David Freeman: But the interesting thing is: it takes nearly a police state. Do you know how many security guards that are around a nuclear plant? We don’t even talk about the fact that if you want to put a radioactive Trojan horse into your country, you put a nuclear power plant. I mean, we are living in the Age of Terror, where no one in their right mind would build a radioactive facility in your own midst if you were starting from scratch, which requires hundreds of people to guard in which Lord only knows what’s going to happen. I don’t even like to talk about that. But that’s of course all that needs to happen is for ISIS to find a little bit of plutonium somewhere in the world and God knows what’s going to happen. God bless Obama if he’s going to Hiroshima to try to persuade the world to get rid of nuclear power altogether. But the first thing you got to do is to stop this promotion of civilian nuclear power, because there is no such thing as a peaceful atom. The road to the bomb is the nuclear power plant. And we’ve got to stop it. Otherwise, God knows what’s going to happen in the next ten, twenty, thirty in this country.

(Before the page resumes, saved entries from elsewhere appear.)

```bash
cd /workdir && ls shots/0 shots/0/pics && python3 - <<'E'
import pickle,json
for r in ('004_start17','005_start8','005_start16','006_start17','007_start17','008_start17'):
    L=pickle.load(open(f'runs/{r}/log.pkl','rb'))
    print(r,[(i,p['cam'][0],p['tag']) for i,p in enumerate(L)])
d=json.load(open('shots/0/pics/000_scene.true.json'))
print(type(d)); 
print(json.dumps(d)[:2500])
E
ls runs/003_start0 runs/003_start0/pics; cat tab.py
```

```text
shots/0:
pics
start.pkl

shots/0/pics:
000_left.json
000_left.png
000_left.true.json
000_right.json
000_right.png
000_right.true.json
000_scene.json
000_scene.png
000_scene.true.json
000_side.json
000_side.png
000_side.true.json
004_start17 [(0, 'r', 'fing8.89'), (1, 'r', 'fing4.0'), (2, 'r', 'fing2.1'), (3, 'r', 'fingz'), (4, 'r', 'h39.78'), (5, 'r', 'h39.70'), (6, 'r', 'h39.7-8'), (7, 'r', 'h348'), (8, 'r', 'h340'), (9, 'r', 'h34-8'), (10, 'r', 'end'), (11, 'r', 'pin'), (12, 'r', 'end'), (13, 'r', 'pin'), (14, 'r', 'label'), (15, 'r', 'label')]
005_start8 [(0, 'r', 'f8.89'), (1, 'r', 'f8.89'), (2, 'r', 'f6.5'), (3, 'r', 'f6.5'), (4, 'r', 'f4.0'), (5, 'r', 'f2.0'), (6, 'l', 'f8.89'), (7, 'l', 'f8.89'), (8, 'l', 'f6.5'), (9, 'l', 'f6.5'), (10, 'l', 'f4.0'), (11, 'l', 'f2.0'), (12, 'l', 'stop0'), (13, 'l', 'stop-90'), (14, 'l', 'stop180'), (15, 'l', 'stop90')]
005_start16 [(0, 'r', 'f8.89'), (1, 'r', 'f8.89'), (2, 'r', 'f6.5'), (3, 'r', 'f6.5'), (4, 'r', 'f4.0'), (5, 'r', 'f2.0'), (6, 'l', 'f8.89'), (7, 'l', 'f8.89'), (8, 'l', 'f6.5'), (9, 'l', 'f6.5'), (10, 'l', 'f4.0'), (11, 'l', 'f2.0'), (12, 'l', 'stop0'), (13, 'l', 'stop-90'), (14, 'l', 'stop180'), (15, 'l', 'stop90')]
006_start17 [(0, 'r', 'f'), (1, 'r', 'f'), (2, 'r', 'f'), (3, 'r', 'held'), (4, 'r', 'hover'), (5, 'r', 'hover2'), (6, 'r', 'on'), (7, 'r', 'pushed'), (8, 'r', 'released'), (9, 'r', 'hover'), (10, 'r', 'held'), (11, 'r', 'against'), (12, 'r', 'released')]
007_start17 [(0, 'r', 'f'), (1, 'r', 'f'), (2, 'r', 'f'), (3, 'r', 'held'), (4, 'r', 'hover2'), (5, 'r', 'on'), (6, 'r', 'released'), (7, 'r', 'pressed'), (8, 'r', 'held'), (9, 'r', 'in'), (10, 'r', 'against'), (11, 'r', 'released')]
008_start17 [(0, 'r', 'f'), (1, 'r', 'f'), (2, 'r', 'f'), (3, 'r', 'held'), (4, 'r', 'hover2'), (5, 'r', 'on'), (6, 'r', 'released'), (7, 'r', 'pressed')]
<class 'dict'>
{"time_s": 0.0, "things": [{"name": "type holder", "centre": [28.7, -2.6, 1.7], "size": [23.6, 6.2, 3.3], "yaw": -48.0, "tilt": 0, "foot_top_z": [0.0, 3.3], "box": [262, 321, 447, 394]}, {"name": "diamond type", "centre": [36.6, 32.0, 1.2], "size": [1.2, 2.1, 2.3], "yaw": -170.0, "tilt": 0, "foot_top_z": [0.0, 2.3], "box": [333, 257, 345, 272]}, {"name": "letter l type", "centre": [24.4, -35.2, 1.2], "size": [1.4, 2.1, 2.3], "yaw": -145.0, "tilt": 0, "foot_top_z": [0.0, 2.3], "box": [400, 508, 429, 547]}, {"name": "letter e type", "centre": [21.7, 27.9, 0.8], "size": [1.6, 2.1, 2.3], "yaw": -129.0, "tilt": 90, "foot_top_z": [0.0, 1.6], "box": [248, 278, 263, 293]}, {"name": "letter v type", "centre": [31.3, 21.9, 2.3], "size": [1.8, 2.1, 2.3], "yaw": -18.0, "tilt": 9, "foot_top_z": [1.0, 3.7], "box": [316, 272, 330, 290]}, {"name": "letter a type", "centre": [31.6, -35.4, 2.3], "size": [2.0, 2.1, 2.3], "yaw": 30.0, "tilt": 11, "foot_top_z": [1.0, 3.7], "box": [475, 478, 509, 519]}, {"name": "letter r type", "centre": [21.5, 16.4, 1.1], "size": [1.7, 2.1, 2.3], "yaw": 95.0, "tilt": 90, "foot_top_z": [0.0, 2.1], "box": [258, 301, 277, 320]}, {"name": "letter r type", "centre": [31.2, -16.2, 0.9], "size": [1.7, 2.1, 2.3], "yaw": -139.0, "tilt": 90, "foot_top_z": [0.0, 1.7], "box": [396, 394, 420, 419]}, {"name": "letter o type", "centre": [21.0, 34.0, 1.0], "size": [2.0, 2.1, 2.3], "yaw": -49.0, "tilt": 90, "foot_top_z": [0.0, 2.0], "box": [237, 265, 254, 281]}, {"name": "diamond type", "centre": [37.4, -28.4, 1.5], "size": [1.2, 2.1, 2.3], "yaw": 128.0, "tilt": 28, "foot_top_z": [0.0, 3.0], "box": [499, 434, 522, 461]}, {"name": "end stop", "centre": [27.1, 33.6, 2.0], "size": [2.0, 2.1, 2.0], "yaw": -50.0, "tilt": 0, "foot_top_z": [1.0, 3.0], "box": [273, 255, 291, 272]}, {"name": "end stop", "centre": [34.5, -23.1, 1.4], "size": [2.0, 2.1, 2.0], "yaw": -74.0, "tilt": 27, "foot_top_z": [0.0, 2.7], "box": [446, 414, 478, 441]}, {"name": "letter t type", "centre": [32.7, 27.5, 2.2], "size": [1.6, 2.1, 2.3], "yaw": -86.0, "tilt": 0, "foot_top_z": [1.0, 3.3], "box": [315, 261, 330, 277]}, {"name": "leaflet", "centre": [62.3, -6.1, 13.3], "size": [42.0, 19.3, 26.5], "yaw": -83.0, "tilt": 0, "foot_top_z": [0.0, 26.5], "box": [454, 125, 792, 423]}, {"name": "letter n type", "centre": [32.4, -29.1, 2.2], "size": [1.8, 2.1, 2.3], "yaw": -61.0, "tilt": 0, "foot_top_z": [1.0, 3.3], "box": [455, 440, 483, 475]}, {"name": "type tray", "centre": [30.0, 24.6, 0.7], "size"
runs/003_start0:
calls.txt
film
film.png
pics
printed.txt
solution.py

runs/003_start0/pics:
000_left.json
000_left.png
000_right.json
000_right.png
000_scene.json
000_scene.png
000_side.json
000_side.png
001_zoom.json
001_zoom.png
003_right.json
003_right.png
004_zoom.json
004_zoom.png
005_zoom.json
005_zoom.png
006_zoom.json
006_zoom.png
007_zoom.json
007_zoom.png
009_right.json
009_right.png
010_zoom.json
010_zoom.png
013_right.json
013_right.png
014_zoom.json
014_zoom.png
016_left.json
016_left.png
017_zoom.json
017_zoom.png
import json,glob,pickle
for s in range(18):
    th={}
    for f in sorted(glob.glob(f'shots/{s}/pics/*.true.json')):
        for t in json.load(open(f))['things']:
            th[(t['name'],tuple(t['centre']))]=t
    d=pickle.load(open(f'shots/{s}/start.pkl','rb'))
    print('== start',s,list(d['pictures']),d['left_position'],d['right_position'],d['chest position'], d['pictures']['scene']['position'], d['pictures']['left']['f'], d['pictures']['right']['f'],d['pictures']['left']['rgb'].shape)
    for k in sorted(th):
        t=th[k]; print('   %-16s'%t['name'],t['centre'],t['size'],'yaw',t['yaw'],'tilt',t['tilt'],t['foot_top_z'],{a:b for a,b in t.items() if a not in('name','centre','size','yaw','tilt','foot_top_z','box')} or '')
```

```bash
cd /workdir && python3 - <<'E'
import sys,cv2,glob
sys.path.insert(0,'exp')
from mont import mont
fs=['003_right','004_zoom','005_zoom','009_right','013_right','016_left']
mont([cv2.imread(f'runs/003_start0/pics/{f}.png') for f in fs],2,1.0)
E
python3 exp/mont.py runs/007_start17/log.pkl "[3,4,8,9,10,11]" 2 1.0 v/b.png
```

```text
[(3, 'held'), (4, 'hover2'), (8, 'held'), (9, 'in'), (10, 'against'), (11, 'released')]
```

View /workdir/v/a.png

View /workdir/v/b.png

Ralph Nader: David Freeman, how do people get in touch with you? And give them the title of your new book.

David Freeman: It’s All Electric America, and you can get it in Amazon or places like that. And my email is greencowboysdf@gmail.com.

Ralph Nader: Is that S as in Sam?

David Freeman: Right. As in “Stupid.”

Ralph Nader: D as in dog and f as is Friend?

David Freeman: Right.

Ralph Nader: Okay. We’ll see you on May 26th Thursday at Constitution Hall. Folks, you want to attend there are scholarships if you can’t afford it. Go to breakingthroughpower.org and see this dazzling Super Bowl of citizen action. And it’s about time we highlighted all the citizen groups that make life so much safer and healthful and stand up to tyranny, whether corporate or government. I might add that we’ve got a set of presidential elections these days that appear to be off limits to democracy. Here comes democracy in action at Constitution Hall between May 23rd and May 26th of this month. Thank you very much, David. We’ll see you there.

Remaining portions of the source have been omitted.